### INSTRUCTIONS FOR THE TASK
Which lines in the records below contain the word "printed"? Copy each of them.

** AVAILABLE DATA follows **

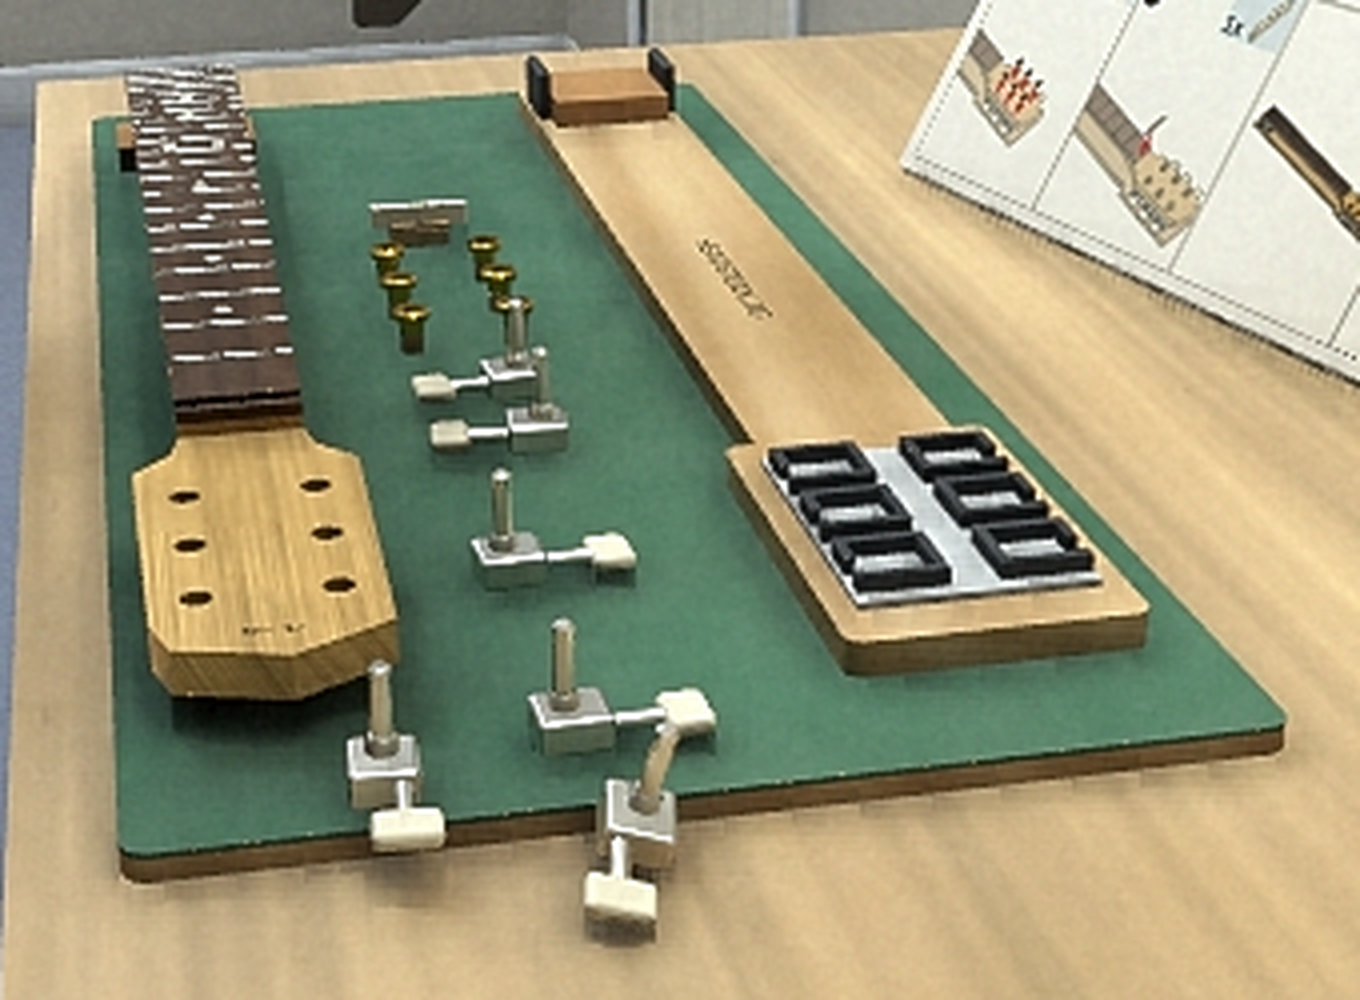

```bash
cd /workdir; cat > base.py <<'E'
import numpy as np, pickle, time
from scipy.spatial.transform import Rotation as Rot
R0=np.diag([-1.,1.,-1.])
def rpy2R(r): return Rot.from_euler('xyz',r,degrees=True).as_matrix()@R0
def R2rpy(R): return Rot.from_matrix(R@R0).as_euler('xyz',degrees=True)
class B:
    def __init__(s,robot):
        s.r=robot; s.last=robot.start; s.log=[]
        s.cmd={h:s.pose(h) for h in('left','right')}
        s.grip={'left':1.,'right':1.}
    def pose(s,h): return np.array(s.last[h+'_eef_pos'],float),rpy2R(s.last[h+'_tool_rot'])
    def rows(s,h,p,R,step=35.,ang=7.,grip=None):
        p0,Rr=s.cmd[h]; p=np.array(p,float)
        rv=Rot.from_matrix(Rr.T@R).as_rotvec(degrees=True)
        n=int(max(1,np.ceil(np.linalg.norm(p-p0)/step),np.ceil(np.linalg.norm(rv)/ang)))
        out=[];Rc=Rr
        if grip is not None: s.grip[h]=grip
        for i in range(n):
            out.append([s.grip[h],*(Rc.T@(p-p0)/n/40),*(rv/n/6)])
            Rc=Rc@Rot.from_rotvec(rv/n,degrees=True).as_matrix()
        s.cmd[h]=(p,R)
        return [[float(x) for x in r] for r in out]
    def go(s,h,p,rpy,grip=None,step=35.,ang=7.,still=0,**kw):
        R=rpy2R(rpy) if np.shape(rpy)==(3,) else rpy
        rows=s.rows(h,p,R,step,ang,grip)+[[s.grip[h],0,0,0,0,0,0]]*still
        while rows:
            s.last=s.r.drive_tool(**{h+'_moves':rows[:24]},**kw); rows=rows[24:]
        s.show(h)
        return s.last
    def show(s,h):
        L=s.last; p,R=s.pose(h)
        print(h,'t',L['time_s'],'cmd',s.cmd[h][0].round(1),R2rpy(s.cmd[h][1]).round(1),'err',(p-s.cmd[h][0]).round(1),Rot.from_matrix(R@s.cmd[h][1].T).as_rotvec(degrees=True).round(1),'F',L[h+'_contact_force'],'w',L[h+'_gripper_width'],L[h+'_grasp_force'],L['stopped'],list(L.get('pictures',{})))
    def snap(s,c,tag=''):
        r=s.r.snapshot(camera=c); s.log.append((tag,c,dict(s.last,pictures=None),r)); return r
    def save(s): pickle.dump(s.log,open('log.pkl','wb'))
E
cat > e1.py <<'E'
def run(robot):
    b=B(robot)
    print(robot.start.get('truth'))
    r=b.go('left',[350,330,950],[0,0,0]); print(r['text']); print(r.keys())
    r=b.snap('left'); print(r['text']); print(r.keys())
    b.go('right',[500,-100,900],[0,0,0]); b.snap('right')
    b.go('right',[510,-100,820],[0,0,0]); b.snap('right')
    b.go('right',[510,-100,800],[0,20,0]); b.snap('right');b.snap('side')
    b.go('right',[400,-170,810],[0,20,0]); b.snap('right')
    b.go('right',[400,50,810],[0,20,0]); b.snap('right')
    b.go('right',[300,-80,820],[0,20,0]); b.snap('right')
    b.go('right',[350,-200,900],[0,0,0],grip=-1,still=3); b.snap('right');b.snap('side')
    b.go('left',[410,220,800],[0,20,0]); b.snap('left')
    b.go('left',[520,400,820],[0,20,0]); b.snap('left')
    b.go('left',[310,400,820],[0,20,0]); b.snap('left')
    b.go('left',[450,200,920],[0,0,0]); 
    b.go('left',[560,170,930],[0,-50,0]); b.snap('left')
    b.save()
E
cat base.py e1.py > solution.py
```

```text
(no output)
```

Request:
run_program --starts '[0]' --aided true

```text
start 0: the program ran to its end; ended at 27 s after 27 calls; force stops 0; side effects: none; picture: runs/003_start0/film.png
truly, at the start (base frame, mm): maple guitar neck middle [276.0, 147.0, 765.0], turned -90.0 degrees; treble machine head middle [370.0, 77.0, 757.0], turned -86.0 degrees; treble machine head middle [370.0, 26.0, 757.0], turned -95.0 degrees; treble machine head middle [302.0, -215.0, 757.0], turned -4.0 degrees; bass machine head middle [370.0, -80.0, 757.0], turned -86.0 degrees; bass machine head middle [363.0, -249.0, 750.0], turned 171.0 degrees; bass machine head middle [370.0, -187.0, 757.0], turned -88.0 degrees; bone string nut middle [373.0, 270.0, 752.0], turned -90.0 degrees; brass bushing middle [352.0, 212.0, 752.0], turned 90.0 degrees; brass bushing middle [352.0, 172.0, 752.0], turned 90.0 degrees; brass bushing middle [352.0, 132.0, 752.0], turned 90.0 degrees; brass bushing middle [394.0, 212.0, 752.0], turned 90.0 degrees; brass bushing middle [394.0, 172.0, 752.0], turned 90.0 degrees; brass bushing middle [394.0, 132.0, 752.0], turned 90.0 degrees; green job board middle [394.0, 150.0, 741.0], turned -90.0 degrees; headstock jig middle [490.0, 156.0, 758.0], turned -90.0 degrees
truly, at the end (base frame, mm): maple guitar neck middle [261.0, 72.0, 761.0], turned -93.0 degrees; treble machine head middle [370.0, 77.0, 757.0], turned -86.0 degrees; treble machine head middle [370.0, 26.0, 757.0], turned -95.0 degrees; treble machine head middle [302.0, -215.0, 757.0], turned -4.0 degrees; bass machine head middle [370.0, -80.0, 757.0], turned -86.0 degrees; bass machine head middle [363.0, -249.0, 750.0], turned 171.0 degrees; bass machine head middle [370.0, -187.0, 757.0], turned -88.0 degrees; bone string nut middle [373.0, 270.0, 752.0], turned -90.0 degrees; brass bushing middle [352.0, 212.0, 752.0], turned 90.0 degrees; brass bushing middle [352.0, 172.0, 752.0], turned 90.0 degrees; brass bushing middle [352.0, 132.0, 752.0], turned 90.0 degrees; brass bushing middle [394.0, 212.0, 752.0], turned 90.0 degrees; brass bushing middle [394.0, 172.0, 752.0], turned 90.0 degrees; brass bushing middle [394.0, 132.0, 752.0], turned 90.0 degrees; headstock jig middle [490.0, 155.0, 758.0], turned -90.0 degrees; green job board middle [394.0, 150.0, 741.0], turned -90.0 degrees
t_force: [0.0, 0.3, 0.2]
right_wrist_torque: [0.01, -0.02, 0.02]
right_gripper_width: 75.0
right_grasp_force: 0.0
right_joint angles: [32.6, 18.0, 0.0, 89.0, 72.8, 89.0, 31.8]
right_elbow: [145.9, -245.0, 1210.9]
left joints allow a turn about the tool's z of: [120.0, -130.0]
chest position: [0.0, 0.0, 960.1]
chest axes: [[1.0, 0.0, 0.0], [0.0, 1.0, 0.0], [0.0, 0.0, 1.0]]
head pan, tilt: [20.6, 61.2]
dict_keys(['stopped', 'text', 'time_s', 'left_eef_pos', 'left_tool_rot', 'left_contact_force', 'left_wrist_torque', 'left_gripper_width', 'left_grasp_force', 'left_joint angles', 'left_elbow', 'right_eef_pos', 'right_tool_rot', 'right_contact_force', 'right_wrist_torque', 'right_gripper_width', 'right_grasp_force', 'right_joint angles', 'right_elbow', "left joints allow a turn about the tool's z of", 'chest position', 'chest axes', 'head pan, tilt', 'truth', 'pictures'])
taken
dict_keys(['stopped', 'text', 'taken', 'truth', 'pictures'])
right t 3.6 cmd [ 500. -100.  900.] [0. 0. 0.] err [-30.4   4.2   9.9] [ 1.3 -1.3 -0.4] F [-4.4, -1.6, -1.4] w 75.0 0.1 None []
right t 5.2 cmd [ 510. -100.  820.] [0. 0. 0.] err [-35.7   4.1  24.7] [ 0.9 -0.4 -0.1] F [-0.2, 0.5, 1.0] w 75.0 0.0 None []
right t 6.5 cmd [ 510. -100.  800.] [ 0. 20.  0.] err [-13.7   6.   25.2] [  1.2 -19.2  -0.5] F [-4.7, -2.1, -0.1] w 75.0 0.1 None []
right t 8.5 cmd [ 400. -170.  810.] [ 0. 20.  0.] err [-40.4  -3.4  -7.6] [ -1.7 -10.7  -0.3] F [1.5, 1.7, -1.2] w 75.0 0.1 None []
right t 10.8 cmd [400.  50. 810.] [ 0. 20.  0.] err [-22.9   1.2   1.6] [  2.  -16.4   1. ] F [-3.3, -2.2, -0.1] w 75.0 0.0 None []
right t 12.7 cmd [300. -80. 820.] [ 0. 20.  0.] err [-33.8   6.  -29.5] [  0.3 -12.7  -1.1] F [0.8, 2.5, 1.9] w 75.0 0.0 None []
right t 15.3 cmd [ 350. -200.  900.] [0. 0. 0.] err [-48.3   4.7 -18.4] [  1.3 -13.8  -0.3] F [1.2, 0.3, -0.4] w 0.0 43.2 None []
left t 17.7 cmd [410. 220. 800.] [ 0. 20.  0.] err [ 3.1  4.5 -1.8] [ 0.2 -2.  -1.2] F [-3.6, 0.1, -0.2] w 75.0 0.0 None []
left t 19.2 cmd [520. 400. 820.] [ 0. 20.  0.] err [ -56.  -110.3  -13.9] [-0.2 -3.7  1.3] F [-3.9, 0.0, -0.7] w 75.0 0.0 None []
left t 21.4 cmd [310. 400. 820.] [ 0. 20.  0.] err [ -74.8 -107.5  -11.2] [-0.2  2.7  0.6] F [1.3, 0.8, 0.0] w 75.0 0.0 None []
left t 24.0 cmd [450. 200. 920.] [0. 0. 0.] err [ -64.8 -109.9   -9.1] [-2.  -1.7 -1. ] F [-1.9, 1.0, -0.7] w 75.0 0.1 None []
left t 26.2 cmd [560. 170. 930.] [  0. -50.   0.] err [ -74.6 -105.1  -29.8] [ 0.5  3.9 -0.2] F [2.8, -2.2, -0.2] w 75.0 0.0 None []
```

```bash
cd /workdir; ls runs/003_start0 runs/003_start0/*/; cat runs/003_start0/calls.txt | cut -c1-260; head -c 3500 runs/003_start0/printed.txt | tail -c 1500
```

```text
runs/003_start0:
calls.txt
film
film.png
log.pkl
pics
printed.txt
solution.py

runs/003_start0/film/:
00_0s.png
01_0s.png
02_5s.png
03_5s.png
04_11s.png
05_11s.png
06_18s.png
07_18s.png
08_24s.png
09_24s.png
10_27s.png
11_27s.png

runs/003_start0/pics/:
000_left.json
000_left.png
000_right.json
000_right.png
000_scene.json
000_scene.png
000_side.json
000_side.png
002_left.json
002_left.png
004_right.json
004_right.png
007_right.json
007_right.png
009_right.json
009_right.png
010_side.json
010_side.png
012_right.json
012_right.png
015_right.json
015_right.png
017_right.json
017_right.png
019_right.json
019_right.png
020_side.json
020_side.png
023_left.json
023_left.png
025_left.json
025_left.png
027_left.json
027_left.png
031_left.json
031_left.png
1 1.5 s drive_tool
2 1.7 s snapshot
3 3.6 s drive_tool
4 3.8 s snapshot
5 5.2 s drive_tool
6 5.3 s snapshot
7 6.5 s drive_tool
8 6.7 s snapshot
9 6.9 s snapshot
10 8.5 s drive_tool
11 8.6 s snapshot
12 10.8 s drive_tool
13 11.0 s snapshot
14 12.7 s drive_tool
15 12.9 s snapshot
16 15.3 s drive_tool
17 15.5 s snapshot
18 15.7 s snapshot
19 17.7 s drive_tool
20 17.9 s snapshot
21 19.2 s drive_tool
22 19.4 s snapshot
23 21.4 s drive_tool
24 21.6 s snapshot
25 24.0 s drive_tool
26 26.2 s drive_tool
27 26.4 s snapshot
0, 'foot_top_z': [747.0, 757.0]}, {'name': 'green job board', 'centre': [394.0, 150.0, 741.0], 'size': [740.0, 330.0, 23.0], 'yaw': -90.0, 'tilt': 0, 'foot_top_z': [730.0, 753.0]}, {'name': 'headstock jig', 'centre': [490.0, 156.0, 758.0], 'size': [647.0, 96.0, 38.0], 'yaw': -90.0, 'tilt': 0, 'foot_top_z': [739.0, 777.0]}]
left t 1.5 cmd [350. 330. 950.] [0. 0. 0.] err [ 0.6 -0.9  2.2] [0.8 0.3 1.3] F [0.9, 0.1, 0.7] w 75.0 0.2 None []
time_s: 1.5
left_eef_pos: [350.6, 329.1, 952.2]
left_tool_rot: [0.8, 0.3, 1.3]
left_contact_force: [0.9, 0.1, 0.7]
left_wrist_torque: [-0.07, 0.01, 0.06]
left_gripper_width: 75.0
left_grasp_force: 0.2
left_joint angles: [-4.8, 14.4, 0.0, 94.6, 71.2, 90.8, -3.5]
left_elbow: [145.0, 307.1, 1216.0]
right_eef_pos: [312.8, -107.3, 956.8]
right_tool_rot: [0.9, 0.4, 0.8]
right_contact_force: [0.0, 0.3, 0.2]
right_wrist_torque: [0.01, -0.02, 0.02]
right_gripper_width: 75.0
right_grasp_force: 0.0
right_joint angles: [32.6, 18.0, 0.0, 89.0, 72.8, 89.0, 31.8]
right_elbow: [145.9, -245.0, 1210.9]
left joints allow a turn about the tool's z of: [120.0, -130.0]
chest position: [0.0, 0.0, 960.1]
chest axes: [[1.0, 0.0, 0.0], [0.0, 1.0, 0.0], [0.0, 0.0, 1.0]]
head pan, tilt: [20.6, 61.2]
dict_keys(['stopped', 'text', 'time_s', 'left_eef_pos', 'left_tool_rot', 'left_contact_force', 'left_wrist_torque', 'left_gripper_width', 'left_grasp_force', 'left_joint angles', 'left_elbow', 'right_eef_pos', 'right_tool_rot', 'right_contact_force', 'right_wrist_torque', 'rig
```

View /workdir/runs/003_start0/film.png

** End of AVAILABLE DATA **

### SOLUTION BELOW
cd /workdir; ls runs/003_start0 runs/003_start0/*/; cat runs/003_start0/calls.txt | cut -c1-260; head -c 3500 runs/003_start0/printed.txt | tail -c 1500
printed.txt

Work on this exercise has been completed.